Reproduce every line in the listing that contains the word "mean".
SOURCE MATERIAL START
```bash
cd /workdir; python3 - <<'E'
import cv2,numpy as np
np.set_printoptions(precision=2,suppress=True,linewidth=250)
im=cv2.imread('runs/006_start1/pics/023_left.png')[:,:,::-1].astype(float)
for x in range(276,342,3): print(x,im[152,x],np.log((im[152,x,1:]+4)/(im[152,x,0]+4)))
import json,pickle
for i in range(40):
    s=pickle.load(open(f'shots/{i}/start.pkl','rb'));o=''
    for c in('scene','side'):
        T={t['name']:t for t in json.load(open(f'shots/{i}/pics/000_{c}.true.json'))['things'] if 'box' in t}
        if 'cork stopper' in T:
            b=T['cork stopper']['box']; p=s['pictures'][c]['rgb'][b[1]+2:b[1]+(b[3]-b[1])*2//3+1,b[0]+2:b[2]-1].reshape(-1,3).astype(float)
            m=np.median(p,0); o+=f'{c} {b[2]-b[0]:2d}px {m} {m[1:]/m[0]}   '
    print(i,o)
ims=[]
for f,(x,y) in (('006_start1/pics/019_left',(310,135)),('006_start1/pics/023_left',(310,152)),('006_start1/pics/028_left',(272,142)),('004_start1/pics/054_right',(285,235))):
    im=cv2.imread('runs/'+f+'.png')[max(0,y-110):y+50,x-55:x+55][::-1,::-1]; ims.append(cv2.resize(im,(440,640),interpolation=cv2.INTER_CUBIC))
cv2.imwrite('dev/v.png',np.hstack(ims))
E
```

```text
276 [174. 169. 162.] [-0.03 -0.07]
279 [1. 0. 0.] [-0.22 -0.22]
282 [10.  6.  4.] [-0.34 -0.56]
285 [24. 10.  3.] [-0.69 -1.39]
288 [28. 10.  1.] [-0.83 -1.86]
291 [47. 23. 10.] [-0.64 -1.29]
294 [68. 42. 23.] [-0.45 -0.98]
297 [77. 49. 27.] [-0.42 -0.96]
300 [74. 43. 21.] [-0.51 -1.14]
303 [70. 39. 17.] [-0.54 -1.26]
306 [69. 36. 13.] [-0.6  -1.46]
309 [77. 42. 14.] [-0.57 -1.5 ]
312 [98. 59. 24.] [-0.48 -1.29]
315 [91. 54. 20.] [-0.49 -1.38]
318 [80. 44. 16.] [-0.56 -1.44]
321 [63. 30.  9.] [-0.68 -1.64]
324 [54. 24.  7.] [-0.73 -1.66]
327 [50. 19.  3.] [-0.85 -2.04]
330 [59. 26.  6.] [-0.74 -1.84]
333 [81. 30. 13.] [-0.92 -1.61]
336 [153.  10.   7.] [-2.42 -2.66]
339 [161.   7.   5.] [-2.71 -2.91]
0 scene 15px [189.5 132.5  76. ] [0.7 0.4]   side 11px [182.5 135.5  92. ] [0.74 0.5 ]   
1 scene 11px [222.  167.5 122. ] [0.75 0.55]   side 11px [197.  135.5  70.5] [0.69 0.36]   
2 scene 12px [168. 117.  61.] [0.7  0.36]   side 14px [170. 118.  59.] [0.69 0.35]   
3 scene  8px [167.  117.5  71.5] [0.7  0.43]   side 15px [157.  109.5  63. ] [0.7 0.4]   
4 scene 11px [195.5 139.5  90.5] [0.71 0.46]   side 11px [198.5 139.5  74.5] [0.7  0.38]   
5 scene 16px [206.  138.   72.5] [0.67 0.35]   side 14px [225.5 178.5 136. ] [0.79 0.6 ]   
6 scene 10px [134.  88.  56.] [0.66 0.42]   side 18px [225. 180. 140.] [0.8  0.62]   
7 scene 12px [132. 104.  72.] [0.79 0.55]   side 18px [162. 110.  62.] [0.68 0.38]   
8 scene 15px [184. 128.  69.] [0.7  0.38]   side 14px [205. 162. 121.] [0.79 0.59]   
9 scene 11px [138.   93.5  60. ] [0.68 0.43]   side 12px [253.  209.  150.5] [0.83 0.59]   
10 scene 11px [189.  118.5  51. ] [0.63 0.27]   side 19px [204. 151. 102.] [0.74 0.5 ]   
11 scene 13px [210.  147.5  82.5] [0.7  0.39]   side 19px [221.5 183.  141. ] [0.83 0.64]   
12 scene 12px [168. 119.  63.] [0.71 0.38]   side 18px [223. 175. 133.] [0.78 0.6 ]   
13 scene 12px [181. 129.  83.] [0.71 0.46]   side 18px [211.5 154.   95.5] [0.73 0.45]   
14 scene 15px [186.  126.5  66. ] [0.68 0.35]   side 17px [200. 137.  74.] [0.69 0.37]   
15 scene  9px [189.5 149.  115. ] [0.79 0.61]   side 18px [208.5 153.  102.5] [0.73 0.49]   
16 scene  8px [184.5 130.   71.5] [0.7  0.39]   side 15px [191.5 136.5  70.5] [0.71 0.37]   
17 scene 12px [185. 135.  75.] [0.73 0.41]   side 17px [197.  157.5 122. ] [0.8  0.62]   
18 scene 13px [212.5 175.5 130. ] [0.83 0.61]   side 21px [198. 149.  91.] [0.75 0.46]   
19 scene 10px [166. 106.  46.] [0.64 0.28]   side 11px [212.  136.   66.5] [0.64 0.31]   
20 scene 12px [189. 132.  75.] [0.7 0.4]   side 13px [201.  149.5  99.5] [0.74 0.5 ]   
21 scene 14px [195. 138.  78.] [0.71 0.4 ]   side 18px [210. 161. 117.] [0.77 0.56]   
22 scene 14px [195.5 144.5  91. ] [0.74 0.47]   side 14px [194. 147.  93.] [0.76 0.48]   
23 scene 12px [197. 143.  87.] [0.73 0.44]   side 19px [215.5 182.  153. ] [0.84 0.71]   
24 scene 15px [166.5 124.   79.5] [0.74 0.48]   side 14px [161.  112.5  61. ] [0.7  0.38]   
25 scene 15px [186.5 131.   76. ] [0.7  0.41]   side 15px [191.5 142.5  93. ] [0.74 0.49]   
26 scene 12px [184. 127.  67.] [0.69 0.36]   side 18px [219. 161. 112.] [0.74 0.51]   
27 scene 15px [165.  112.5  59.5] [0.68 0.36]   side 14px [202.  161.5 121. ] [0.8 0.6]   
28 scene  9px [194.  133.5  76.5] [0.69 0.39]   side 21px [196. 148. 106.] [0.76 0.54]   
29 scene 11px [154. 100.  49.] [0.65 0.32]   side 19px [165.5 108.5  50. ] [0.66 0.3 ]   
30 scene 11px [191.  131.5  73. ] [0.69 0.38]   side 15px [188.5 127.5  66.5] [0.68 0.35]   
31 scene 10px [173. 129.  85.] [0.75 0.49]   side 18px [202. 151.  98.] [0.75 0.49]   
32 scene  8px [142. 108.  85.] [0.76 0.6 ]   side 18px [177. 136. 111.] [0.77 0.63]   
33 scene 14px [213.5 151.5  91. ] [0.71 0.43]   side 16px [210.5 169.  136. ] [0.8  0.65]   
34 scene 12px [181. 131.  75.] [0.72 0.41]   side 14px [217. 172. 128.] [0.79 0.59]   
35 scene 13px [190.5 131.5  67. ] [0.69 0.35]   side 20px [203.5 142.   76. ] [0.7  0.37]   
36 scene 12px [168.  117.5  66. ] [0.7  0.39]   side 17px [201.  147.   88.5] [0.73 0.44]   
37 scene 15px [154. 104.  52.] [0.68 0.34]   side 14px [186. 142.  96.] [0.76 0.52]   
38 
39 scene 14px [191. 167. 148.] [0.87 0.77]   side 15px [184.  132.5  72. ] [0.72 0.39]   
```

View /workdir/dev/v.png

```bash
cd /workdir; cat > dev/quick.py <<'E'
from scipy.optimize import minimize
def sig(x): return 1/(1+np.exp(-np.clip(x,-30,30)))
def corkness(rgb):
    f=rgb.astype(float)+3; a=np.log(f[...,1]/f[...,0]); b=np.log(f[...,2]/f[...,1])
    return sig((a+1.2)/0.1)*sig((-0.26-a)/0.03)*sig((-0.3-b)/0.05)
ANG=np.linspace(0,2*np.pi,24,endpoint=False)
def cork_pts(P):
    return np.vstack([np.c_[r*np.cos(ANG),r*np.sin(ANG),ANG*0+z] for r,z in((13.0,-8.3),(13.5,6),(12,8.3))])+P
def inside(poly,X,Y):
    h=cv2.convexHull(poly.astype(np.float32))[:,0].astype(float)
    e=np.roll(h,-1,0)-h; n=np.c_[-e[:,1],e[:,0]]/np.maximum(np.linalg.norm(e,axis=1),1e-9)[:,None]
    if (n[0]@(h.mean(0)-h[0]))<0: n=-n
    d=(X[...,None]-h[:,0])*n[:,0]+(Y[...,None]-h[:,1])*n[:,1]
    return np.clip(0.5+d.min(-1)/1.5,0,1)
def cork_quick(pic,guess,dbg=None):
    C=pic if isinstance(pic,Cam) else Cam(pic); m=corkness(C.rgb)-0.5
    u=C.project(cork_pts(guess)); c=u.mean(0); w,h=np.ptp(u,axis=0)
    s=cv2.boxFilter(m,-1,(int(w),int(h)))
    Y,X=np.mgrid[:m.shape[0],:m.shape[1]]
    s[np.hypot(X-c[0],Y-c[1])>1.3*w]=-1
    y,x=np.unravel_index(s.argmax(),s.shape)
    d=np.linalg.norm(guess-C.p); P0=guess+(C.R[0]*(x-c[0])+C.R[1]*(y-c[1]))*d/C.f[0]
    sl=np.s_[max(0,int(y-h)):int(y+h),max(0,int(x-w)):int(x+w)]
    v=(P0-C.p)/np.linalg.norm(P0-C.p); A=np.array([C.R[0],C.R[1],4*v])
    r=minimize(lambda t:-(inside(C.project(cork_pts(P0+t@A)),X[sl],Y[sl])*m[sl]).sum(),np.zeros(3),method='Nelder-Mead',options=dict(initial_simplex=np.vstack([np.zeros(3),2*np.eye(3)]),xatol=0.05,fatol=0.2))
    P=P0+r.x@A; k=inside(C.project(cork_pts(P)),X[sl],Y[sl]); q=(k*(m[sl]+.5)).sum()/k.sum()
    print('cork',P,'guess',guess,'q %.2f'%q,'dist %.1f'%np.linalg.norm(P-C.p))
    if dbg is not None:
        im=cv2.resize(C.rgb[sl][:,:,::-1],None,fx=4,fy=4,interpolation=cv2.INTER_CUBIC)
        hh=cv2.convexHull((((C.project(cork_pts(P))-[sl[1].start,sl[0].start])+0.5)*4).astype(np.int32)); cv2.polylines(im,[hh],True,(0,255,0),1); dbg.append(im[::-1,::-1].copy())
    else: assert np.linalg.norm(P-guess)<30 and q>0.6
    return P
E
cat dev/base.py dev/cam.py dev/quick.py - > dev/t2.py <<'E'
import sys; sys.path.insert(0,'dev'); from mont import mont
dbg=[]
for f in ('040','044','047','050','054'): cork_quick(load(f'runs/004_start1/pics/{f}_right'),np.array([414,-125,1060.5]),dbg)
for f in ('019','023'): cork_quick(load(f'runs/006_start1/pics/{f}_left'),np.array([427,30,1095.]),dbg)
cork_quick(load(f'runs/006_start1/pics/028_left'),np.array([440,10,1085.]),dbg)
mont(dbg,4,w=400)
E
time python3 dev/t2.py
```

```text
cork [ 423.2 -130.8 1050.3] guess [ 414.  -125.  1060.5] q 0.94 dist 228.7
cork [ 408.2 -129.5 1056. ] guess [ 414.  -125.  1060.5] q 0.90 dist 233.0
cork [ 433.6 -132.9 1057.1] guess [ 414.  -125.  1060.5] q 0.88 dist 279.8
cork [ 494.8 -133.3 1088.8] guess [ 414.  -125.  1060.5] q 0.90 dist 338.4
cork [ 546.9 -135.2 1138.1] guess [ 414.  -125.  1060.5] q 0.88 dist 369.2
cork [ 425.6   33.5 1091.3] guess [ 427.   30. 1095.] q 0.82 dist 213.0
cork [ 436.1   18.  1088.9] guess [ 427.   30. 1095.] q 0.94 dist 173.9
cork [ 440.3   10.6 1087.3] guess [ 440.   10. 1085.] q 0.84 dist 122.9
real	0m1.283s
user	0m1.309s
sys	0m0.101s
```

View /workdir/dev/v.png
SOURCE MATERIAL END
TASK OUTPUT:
    if (n[0]@(h.mean(0)-h[0]))<0: n=-n
    u=C.project(cork_pts(guess)); c=u.mean(0); w,h=np.ptp(u,axis=0)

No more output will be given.